Many years ago, before most of the world had even heard the name “bitcoin,” you could mine your own bitcoin with nothing but a home computer and a reasonably capable graphics card. I was fascinated by the whole notion of digital currency — something I’d been thinking about long before the bitcoin whitepaper brought a (possibly) practical digital currency into existence.
I was excited about the potential for digital currency to enable online micropayments. I imagined surfing the web and if I found a news article or essay or song or piece of visual art or even (gasp!) a meme I really liked, being able to click a single button and send a dime to the creator. That dime, I suspect, would be a lot more than the creator might get from showing me an ad, and it would come without the privacy nightmare that the online advertising oligopoly has become. Or the scourge of having to have dozens of subscriptions to content you barely read just to have access to the very occasional worthwhile article. Or without resorting to something like piracy.
So I bought a decent graphics card for about a grand and set up a box to mine. I mined a little over a single bitcoin in a month before the card blew up. The card’s manufacturer said they had discontinued the card, so would just issue a refund. I probably spent a few hundred dollars in electricity on the venture, and I had a bitcoin worth, I think, around $50. So no profit, per se, but an interesting experience and I had a souvenir bitcoin.
Right now, that bitcoin is worth over $100,000. I’m happy about that, but it’s not an unalloyed good. Speculation is what drove the price so high, and speculation is also the reason that I still have the bitcoin because it never became a viable way to handle micropayments. With so many people thinking they could become cryptocurrency millionaires, the price of bitcoin became so volatile that it wasn’t usable for payments. Famously, a man once bought two pizzas for 10,000 bitcoin, worth about one billion dollars today.
In general, the cryptocurrency space has become a hive of scum and villainy. I did make a few small purchases with fractions of my bitcoin, and I gave some of it to my children, but mostly I just kept it.

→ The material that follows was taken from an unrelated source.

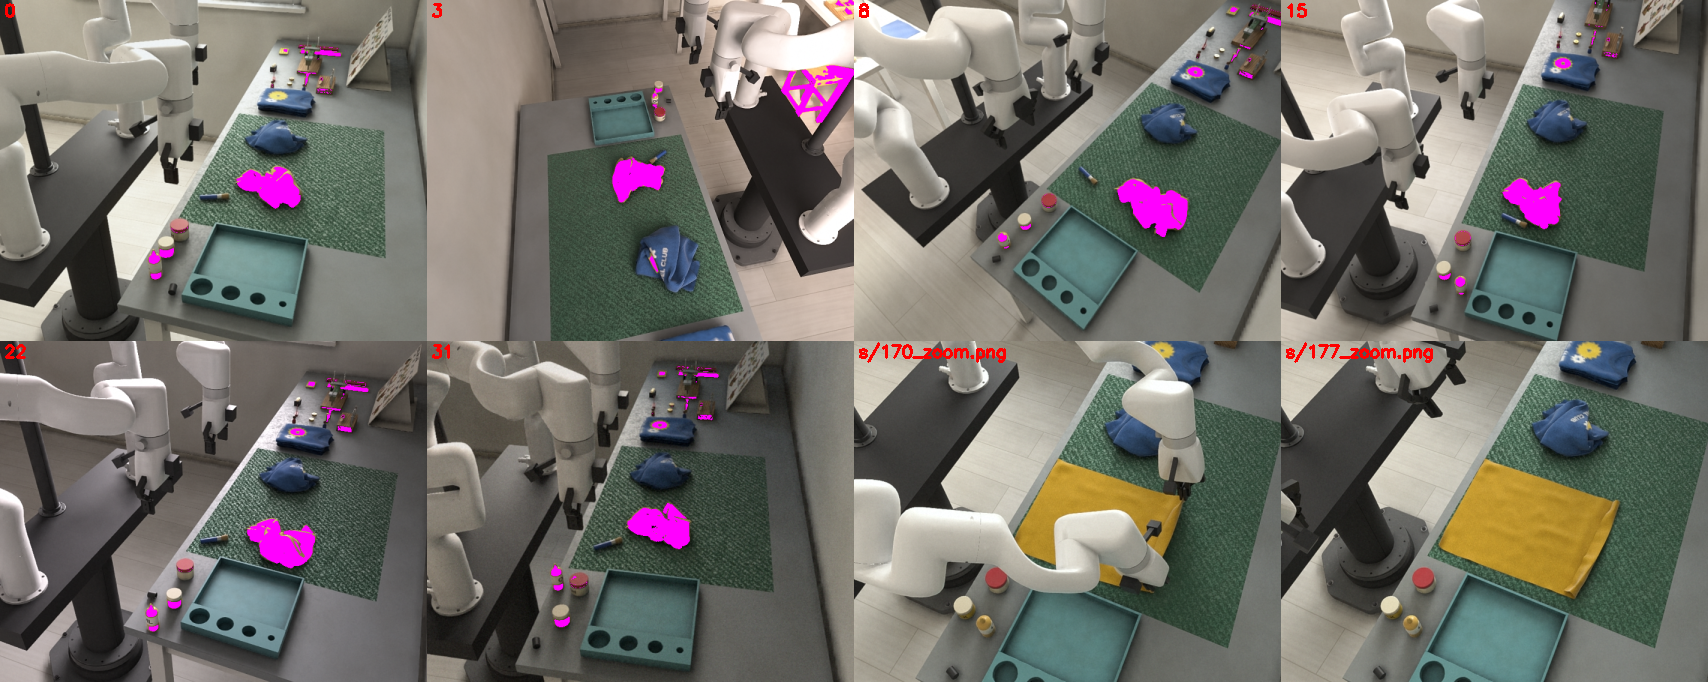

Bitcoin only has value because people believe it does, and that value could vanish at any time like Peter Pan (or was it Tinkerbell?) falling from the sky because too few people believe.
“But, twoprops, isn’t that the same for any currency, such as the almighty US dollar?” No, because behind the US dollar are a lot of people with a lot of guns who will put you in prison if you don’t pay your taxes in US dollars. So US dollars are pretty much a must-have, at least for people living in the US and participating in the economy in any meaningful way. Bitcoin? It’s just an interesting speculation scheme.
Now that I’m retired and bitcoin is (just barely) in the six-figure range, HA and I thought I should sell it and at least get some profit from my several hundred dollar investment.
It took a little research to figure out how to sell. I decided to use an exchange, which is risky even if you pick the most staid and stable of the exchanges such as, say, Mt Gox or FTX. Back when I was first bitcoining, selling cryptocurrency largely meant a lot of shady deals in order to keep the transactions off-the-books. Cryptocurrency folks believed that they were above silly notions like taxation. How could the government tax you just for having some special numbers on your computer? But, of course, governments found a way. I wasn’t trying to hide anything, though, so I just went through the ordeal of filling out an exchange’s know-your-customer forms and did some pretty straightforward transactions, making sure that I didn’t leave the money sitting around in the exchange any longer than I needed to.